Arthritis Research & Therapy 2008, 10:R29  doi:10.1186/ar2382

Published: 6 March 2008

Abstract

Background

It is well known that interferon (IFN)-α is important to the pathogenesis of systemic lupus erythematosus (SLE). However, several reports have indicated that the number of IFN-α producing cells are decreased or that their function is defective in patients with SLE. We studied the function of plasmacytoid dendritic cells (pDCs) under persistent stimulation of Toll-like receptor (TLR)9 via a TLR9 ligand (CpG ODN2216) or SLE serum.

Methods

The concentrations of IFN-α were determined in serum and culture supernatant of peripheral blood mononuclear cells (PBMCs) from SLE patients and healthy controls after stimulation with CpG ODN2216 or SLE serum. The numbers of circulating pDCs were analyzed by fluoresence-activated cell sorting analysis. pDCs were treated with CpG ODN2216 and SLE serum repeatedly, and levels of produced IFN-α were measured.
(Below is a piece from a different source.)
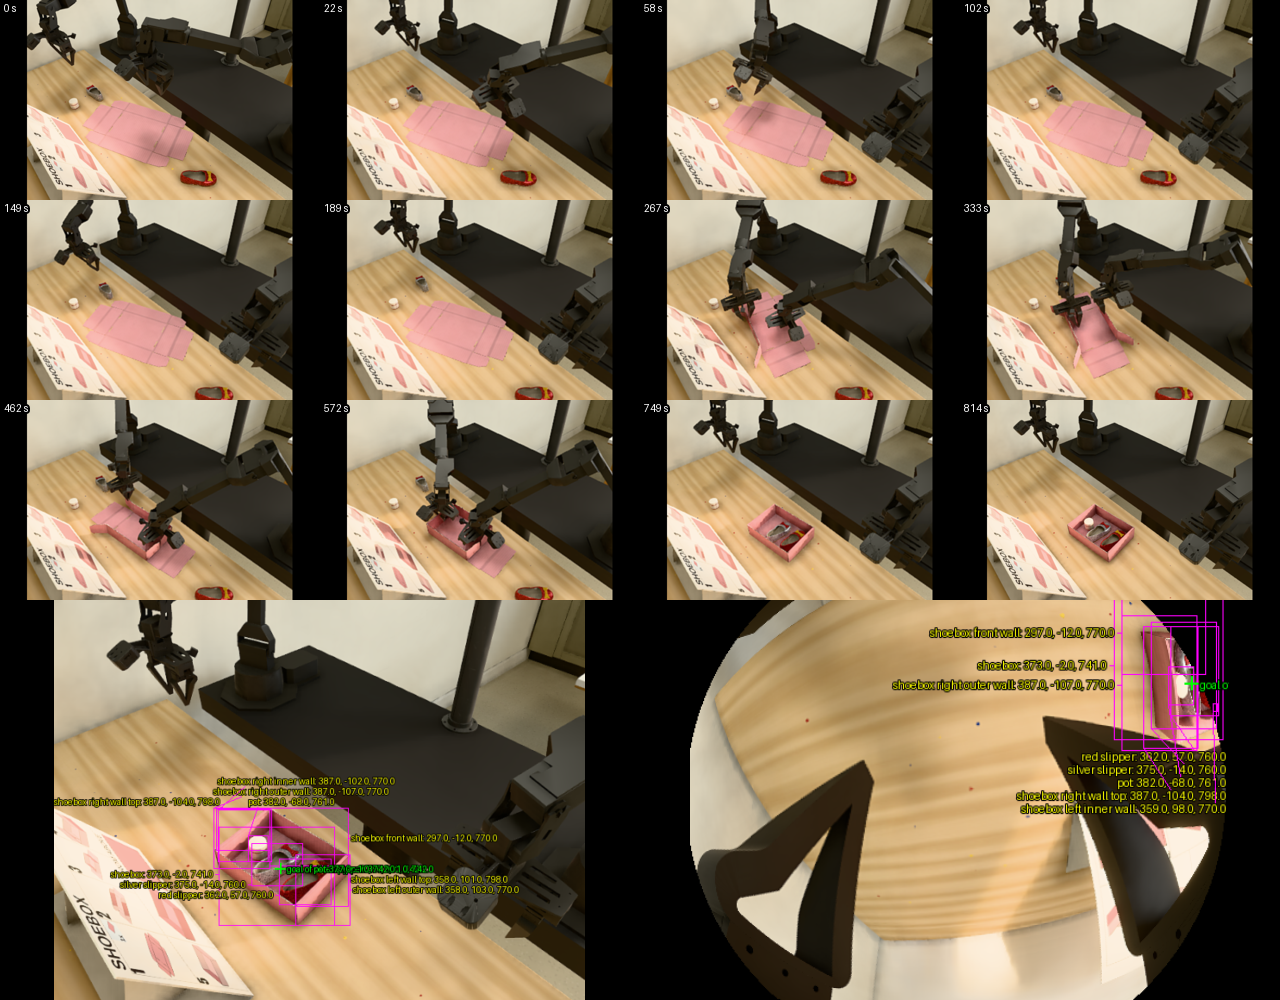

The expression of IFN-α signature genes and inhibitory molecules of TLR signaling were examined in PBMCs from SLE patients and healthy control individuals.

Results

Although there was no significant difference in serum concentration of IFN-α and number of circulating pDCs between SLE patients and healthy control individuals, the IFN-α producing capacity of PBMCs was significantly reduced in SLE patients. Interestingly, the degree which TLR9 ligand-induced IFN-α production in SLE PBMCs was inversely correlated with the SLE serum-induced production of IFN-α in healthy PMBCs. Because repeated stimulation pDCs with TLR9 ligands showed decreased level of IFN-α production, continuous TLR9 stimulation may lead to decreased production of IFN-α in SLE PBMCs. In addition, PBMCs isolated from SLE patients exhibited higher expression of IFN-α signature genes and inhibitory molecules of TLR signaling, indicating that these cells had already undergone IFN-α stimulation and had become desensitized to TLR signaling.

Conclusion

We suggest that the persistent presence of endogenous IFN-α inducing factors induces TLR tolerance in pDCs of SLE patients, leading to impaired production of IFN-α.